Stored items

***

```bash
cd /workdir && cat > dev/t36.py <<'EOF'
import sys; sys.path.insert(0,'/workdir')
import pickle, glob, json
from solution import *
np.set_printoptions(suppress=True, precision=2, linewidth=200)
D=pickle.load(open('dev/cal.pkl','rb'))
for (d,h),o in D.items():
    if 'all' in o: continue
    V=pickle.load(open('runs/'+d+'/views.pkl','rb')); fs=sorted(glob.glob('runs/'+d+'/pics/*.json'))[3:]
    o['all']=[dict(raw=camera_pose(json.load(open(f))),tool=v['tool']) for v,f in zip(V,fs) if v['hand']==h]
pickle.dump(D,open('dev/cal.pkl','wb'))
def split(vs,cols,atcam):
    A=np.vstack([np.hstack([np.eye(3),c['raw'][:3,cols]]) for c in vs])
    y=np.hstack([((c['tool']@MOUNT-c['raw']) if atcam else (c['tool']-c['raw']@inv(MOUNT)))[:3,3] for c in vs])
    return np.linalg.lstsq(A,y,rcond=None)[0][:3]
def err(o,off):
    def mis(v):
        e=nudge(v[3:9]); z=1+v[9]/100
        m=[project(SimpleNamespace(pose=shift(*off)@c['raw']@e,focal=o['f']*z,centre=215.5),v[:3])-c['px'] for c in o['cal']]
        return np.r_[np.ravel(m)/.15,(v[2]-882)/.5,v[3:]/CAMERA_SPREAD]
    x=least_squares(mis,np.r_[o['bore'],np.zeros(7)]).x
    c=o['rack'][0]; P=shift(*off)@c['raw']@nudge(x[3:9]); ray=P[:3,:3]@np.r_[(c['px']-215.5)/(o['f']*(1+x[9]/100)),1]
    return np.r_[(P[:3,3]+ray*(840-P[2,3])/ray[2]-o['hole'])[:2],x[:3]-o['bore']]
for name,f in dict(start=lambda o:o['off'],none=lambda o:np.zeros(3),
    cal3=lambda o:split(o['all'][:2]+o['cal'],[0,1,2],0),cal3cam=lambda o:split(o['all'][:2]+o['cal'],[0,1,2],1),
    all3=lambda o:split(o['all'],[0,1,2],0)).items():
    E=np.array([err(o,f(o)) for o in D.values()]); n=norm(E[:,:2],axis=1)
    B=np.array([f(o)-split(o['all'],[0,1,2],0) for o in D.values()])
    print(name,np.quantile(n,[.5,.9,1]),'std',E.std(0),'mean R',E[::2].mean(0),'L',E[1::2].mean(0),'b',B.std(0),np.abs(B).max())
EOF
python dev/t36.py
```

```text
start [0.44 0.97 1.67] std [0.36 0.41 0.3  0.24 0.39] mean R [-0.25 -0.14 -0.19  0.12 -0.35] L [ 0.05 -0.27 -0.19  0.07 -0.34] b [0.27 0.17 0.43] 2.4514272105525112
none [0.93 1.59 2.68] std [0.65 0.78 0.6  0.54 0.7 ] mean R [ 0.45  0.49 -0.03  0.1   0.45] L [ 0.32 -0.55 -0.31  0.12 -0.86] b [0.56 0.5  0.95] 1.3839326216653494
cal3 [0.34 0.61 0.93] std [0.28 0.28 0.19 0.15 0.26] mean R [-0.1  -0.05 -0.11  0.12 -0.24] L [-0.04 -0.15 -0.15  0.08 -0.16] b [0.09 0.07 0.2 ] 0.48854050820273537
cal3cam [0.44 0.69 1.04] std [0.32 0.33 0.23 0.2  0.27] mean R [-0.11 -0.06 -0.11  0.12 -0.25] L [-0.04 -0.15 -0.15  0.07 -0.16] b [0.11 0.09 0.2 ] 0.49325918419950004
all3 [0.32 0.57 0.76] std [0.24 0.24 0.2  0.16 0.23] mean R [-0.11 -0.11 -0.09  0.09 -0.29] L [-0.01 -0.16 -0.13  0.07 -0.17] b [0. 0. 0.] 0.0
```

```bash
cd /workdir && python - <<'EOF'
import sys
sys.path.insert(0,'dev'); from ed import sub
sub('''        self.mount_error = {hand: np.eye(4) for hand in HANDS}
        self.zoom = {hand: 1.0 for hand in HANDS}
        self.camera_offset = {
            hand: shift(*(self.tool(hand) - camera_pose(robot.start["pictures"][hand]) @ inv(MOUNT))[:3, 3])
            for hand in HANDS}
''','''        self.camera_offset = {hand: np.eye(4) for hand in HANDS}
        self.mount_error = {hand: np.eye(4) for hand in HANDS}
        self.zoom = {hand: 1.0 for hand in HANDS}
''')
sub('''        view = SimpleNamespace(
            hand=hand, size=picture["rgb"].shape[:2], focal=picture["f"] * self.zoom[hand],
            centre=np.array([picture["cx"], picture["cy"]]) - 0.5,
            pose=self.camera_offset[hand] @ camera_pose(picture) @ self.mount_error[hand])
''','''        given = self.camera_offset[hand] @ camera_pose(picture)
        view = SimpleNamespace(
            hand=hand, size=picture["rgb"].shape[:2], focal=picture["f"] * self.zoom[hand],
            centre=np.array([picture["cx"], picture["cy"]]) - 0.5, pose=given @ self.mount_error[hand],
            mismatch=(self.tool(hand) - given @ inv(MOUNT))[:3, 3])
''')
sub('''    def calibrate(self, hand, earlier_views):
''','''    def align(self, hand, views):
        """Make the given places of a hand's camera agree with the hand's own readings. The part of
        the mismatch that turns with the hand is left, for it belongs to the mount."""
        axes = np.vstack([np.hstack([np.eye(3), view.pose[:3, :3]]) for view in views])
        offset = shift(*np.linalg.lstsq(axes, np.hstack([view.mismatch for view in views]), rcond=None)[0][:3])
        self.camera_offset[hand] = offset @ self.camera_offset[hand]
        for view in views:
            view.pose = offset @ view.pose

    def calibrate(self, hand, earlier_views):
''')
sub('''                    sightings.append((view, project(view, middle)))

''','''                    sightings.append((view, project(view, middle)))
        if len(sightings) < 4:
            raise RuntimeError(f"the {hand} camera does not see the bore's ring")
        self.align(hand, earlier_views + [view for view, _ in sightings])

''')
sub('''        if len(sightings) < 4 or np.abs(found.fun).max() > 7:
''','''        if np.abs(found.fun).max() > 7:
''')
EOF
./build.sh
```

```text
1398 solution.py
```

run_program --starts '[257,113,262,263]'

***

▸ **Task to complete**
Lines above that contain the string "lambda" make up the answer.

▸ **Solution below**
for name,f in dict(start=lambda o:o['off'],none=lambda o:np.zeros(3),
    cal3=lambda o:split(o['all'][:2]+o['cal'],[0,1,2],0),cal3cam=lambda o:split(o['all'][:2]+o['cal'],[0,1,2],1),
    all3=lambda o:split(o['all'],[0,1,2],0)).items():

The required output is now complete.